Unfortunately, the Herculaneum Scrolls were carbonized by volcanic heat, and many of the scrolls were damaged during early readings. Only about 600 of the items initially found were intact and looked like charcoal blocks or charred logs. In February this year, one of the volumes, which had not been seen for nearly 2,000 years, began to be read.
This milestone represents a triumph for machine learning, computer vision, international collaboration, and the age-old lure of wealth and glory. The quest began in 2015, when researchers led by Brent Seales at the University of Kentucky figured out how to use X-ray tomography and computer vision to “open” ancient scrolls.
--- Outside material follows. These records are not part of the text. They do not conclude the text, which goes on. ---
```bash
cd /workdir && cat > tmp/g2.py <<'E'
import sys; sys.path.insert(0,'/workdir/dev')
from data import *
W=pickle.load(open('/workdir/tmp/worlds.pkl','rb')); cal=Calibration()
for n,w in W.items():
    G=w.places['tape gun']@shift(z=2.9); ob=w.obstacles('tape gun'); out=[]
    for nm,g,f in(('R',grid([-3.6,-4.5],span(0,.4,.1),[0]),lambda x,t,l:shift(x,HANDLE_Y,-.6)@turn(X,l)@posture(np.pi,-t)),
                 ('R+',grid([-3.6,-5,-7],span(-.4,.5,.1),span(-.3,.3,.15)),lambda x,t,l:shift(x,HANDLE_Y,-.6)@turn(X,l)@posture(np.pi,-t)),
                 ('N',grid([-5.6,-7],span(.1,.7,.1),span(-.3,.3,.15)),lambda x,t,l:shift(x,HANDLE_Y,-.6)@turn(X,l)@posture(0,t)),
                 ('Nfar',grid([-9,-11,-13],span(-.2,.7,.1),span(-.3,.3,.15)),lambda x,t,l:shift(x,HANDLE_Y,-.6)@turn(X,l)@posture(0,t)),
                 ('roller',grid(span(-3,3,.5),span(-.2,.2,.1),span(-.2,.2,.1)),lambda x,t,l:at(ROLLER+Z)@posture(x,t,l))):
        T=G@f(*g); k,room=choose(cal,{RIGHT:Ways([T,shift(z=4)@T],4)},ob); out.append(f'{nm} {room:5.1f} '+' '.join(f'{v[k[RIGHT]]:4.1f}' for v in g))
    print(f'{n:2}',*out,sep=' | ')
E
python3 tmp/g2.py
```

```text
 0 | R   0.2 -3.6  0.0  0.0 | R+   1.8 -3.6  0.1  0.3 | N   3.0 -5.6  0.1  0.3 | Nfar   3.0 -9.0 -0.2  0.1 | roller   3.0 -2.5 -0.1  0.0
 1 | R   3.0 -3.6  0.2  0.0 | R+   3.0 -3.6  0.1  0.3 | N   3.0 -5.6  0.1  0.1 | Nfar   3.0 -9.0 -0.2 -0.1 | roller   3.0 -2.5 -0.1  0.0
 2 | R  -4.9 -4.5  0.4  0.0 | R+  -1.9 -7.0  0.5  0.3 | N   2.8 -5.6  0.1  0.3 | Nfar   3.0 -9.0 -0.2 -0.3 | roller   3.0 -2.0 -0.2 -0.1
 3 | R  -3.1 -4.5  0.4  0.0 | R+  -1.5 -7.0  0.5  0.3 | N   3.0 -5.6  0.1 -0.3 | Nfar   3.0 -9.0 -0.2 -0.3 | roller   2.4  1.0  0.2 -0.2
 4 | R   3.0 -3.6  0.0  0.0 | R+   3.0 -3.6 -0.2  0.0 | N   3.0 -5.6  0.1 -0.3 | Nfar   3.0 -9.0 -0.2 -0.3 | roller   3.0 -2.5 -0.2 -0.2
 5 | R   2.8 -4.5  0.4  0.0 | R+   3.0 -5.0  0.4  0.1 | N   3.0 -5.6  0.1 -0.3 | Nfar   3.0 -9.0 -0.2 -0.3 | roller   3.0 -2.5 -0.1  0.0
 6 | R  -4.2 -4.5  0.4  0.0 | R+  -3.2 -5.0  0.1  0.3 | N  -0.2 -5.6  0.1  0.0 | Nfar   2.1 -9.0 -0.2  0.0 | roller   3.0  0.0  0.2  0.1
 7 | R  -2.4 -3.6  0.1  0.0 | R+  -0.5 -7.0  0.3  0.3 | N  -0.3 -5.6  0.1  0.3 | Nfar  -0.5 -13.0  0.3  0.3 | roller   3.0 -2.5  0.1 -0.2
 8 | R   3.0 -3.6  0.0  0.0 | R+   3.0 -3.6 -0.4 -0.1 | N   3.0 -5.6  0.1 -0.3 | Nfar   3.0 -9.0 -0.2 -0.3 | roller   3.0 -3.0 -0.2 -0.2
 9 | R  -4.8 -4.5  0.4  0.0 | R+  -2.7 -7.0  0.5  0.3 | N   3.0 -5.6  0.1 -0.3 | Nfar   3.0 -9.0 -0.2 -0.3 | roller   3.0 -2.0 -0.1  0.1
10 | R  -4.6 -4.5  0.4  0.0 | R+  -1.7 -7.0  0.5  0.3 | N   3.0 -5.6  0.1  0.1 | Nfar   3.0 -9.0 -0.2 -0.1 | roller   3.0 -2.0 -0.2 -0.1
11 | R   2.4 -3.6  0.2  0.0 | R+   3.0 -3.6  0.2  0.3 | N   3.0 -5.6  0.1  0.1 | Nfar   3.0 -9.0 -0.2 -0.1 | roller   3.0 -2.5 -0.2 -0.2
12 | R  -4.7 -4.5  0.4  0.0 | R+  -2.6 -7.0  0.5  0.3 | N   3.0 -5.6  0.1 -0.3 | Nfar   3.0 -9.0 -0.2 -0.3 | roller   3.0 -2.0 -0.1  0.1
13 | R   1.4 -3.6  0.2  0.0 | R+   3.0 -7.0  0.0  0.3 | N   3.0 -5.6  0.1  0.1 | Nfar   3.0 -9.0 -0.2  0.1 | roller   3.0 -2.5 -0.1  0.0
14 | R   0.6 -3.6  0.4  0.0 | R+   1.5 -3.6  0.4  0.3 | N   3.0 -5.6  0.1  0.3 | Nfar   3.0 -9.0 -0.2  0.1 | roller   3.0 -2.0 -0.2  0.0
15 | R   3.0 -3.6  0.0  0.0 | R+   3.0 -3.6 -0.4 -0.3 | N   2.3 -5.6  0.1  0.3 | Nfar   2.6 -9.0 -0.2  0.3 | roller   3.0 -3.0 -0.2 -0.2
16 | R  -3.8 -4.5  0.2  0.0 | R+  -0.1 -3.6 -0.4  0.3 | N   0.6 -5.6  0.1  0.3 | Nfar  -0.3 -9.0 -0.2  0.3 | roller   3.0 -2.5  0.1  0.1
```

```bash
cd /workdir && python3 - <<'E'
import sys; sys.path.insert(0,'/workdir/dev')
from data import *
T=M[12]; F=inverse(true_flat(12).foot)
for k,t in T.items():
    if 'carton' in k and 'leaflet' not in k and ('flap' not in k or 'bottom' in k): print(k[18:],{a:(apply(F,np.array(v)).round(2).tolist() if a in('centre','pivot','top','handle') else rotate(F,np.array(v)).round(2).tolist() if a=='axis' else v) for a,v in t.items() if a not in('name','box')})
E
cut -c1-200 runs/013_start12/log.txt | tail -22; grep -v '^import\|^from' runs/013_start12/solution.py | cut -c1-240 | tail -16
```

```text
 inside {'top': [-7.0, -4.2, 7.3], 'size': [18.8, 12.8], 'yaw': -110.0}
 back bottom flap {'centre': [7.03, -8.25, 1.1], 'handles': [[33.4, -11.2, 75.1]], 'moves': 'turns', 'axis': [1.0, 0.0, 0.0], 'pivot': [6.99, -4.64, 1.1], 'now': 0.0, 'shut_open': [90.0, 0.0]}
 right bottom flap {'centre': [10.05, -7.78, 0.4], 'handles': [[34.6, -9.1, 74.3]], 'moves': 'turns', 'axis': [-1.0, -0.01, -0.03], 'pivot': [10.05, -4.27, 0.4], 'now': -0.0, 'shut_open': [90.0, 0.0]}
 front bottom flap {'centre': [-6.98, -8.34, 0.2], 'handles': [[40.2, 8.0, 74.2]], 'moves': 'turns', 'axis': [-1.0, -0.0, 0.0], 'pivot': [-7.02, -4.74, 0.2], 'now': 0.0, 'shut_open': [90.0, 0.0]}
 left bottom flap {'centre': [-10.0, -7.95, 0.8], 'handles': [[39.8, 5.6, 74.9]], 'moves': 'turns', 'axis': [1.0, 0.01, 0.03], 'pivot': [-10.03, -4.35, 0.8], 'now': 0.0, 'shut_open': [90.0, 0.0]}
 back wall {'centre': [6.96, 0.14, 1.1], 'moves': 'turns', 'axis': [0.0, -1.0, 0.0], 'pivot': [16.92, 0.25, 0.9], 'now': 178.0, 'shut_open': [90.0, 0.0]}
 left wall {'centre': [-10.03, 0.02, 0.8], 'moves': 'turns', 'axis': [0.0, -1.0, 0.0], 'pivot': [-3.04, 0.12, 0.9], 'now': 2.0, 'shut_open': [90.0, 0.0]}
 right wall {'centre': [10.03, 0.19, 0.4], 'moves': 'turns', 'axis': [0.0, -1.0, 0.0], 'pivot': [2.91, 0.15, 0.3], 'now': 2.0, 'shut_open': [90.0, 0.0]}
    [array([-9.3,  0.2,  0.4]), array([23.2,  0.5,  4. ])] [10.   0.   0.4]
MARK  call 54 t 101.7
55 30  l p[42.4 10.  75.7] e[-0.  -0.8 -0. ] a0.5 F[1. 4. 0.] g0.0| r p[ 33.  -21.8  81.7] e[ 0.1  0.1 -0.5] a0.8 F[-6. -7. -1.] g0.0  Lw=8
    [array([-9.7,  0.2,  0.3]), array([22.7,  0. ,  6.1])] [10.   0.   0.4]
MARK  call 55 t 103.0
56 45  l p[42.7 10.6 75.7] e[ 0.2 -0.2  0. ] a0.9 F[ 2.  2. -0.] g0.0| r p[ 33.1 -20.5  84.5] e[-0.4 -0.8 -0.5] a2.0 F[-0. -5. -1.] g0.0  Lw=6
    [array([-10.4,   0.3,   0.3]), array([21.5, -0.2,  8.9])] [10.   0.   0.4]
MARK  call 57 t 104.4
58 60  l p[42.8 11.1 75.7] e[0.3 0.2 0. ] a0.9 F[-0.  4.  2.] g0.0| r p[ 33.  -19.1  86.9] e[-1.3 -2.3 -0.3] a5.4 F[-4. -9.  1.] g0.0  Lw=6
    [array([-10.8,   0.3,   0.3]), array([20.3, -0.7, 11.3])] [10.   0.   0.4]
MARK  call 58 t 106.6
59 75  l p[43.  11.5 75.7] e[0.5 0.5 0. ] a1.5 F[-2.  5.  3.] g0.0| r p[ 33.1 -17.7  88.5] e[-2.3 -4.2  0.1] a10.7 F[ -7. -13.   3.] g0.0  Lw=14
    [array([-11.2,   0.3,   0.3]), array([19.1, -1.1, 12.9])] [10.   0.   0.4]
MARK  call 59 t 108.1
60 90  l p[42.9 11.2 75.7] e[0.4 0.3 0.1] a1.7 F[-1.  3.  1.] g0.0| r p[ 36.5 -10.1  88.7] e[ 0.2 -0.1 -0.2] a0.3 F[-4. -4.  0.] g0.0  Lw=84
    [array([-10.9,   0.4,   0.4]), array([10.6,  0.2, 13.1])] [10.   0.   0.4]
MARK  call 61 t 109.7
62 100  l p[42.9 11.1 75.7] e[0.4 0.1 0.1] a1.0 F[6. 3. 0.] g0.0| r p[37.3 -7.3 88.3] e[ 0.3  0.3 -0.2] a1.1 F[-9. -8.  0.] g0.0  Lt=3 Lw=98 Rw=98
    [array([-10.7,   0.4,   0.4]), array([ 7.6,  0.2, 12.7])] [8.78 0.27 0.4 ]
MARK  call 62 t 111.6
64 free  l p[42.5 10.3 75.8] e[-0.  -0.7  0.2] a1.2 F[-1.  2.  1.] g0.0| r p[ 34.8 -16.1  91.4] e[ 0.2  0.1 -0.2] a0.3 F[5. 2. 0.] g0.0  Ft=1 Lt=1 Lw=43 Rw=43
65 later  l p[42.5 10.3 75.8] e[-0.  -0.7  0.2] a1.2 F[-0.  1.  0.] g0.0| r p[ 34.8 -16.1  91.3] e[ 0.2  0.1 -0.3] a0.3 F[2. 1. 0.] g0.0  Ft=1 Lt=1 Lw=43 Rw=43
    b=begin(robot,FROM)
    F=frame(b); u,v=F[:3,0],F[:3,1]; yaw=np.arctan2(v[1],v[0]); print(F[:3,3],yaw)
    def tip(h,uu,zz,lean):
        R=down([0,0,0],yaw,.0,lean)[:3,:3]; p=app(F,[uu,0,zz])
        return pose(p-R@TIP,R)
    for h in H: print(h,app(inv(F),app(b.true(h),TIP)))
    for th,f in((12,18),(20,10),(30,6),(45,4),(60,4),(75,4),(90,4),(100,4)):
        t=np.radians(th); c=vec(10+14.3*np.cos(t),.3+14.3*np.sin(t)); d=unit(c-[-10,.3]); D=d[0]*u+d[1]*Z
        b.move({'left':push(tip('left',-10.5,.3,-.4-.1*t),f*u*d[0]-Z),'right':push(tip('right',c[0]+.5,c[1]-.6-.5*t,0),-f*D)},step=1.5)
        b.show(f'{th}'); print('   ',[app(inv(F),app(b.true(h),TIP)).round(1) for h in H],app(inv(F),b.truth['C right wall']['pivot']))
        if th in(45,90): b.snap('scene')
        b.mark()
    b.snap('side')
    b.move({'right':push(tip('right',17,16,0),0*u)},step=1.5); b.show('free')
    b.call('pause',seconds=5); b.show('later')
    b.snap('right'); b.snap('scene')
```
This technology creates a computer image of the page’s appearance. But distinguishing letters from parchment and clay required more progress.
In March 2023, Seales, along with emerging investors Nat Friedman and Daniel Gross, announced the Vesuvius Challenge, offering huge prizes for key steps in reading the Herculaneum Scrolls. The challenge attracted international talent and was an almost immediate success. By the end of the year, a team consisting of students Youssef Nader, Luke Farritor, and Julian Schilliger had cracked the first volume (approximately 2,000 characters) and won the $700,000 grand prize. “We couldn’t have done this without the technical staff,” enthuses Richard Janko, professor of classical studies at the University of Michigan. wall street journal.
Although only about five percent of the text has been read to date, this is enough for scholars to determine the scroll’s point of view and themes. “Epicureanism greets you with words full of music, food, sensuality and joy!” enthuses Federica Nicolardi, a papyrologist at the University of Naples Federico II. This year, the program promises a $100,000 prize to the first team to crack 90% of four different reels. Recovering the lost scrolls of Herculaneum is the most compelling example of how artificial intelligence (future technology) promises to enhance our understanding of the past.